Si le Fooding conserve une influence certaine, celle-ci semble toutefois s’être un peu essoufflée.
« Les restos se sont beaucoup démocratisés. Il y a les réseaux sociaux, les influenceurs, la télé, les Top Chefs… Peut-être que c’est plus difficile de continuer à être cool et défricheur quand on est plus connu », observe encore Alice Bosio.

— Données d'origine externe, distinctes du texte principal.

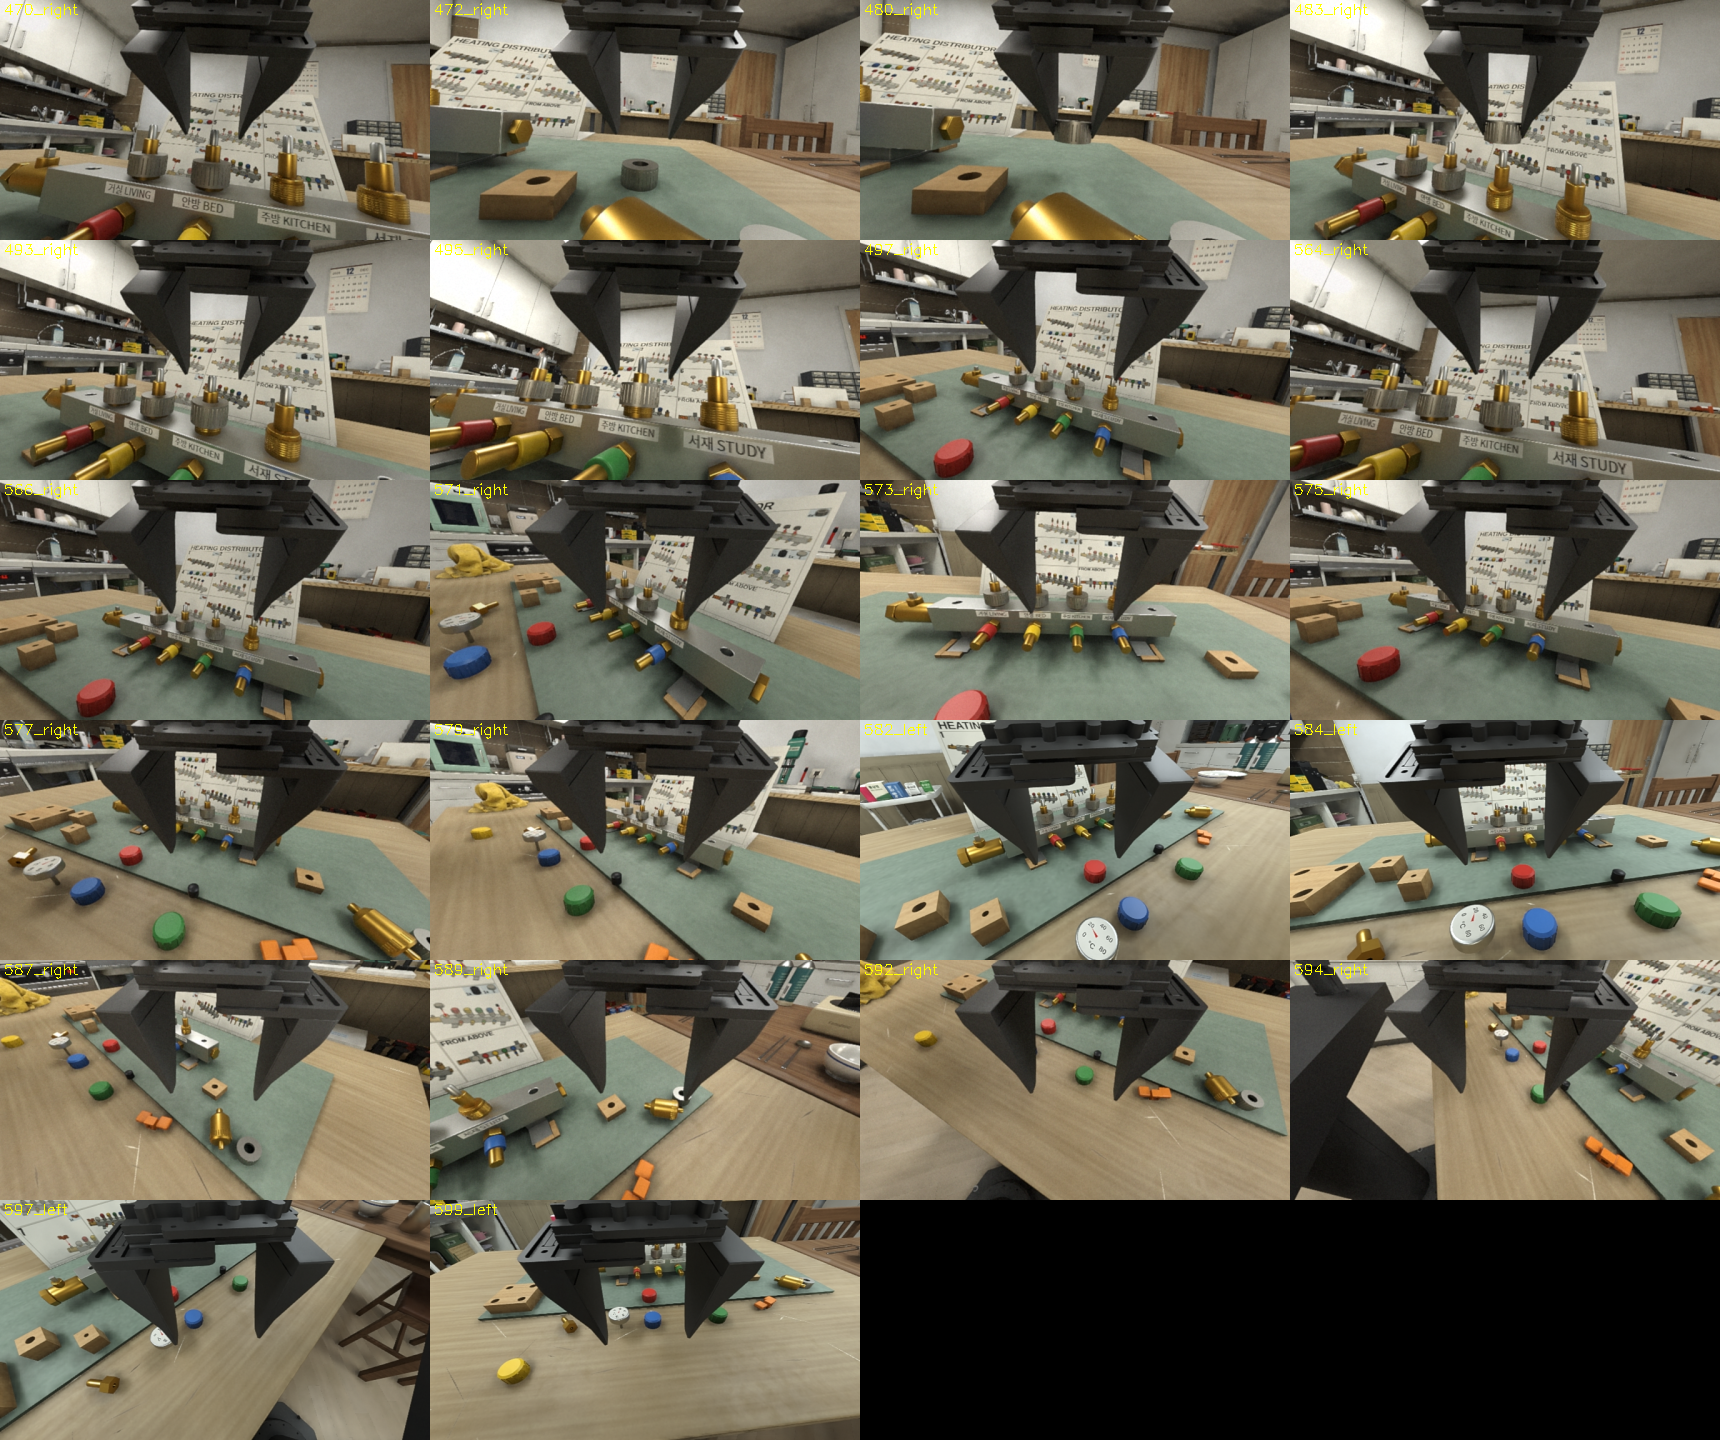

Pour Emmanuel Rubin, « Le Fooding a été le pionnier. Aujourd’hui, il est parfois copié, et parfois peut-être dépassé, mais il a décomplexé cette bouffe ».
- Ce qu’il faut retenir : Le guide Fooding fête ses 25 ans en mettant à l’honneur des adresses modestes comme La Maison de la Pia à Tende. Il continue de porter des tendances culinaires nouvelles et une gastronomie française plus décomplexée. Son influence demeure réelle, même si elle se heurte désormais à la concurrence des réseaux sociaux, des médias et des influenceurs.